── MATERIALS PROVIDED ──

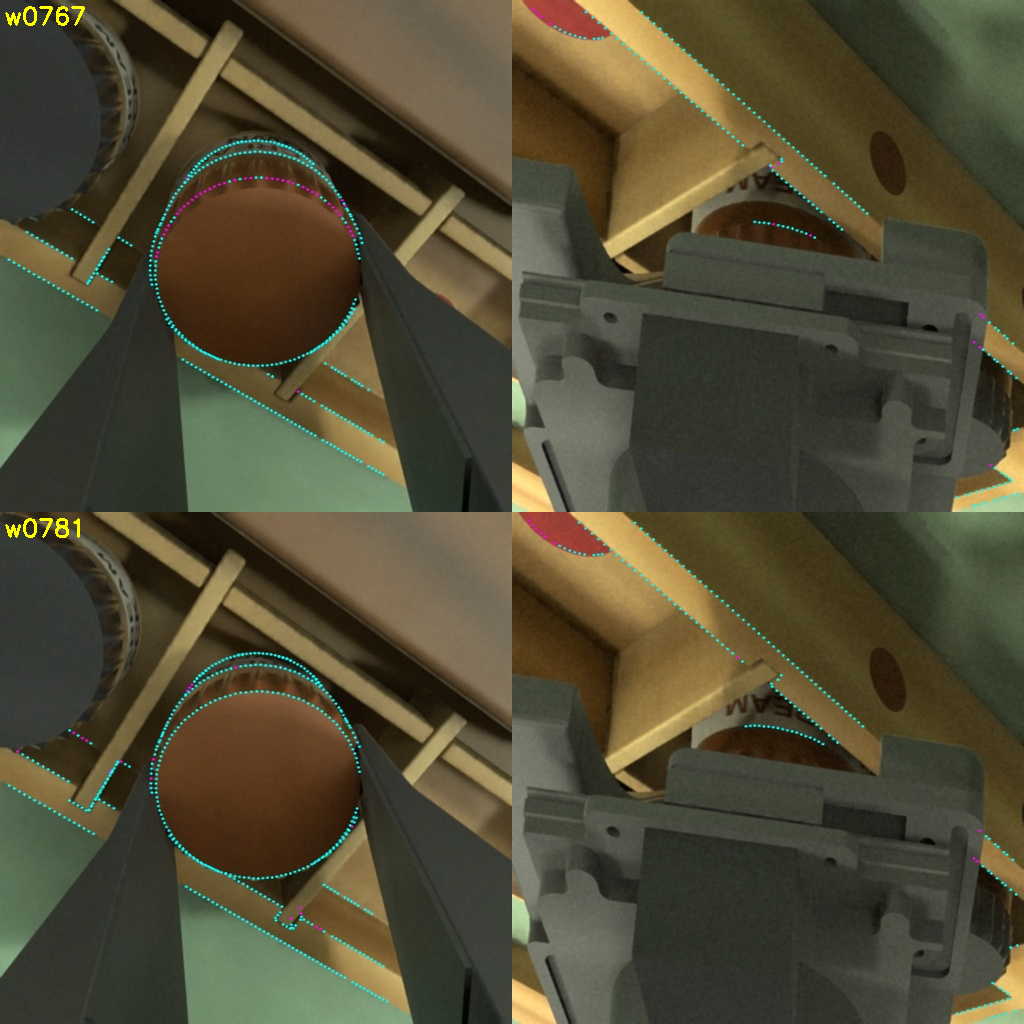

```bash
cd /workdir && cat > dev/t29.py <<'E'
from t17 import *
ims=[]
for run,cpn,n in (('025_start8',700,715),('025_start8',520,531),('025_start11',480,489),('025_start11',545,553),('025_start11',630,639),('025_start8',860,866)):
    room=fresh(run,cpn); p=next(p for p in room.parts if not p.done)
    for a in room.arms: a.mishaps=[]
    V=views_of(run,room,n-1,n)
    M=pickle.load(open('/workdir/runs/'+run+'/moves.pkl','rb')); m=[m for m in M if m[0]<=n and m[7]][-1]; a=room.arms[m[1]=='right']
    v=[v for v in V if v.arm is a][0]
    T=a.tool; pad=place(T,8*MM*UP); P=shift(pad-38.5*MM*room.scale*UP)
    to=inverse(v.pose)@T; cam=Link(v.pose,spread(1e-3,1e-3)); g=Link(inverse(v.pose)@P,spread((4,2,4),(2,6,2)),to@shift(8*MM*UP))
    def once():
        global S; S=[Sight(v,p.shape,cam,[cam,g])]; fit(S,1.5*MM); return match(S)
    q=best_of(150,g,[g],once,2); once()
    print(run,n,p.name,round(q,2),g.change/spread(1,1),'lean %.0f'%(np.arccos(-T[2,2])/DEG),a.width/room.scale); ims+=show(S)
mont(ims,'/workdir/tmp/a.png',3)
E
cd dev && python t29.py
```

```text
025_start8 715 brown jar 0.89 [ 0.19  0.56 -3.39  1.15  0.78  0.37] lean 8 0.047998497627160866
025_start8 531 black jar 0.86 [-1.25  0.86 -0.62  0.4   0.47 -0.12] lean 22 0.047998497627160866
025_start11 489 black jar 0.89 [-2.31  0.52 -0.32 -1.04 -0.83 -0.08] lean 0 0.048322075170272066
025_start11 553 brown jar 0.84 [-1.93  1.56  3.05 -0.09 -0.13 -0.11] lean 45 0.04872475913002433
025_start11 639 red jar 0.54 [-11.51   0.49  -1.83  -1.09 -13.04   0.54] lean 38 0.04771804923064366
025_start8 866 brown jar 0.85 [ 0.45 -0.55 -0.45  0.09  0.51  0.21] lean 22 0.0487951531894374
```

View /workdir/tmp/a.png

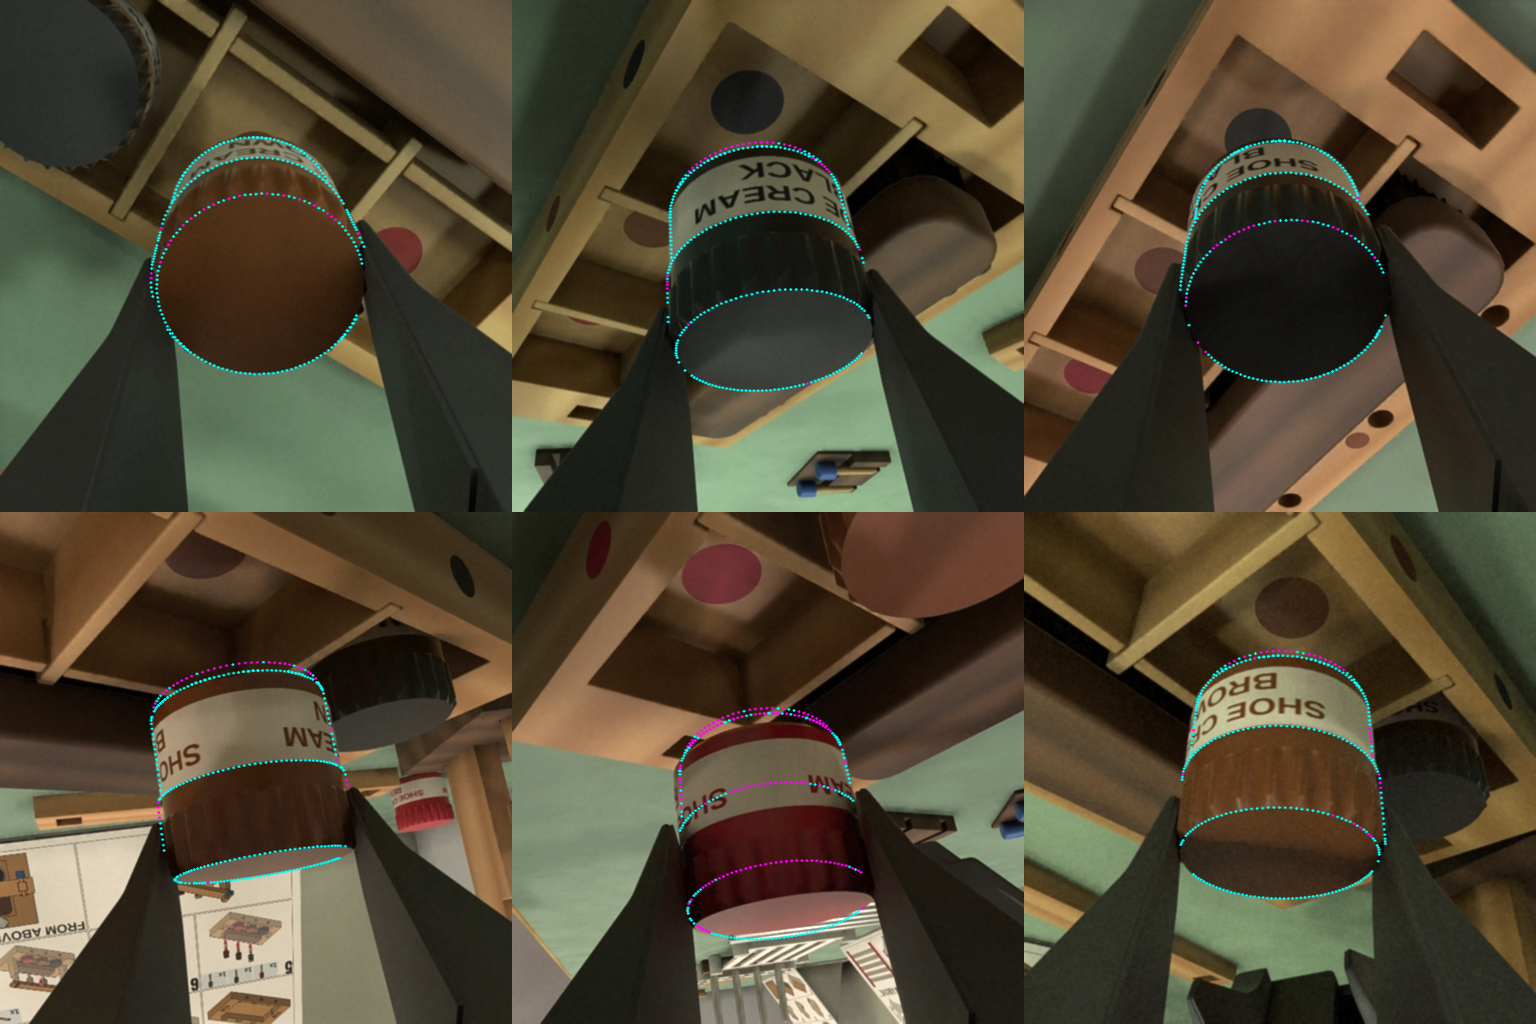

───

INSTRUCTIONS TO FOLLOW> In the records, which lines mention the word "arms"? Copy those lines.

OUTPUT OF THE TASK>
    for a in room.arms: a.mishaps=[]
    M=pickle.load(open('/workdir/runs/'+run+'/moves.pkl','rb')); m=[m for m in M if m[0]<=n and m[7]][-1]; a=room.arms[m[1]=='right']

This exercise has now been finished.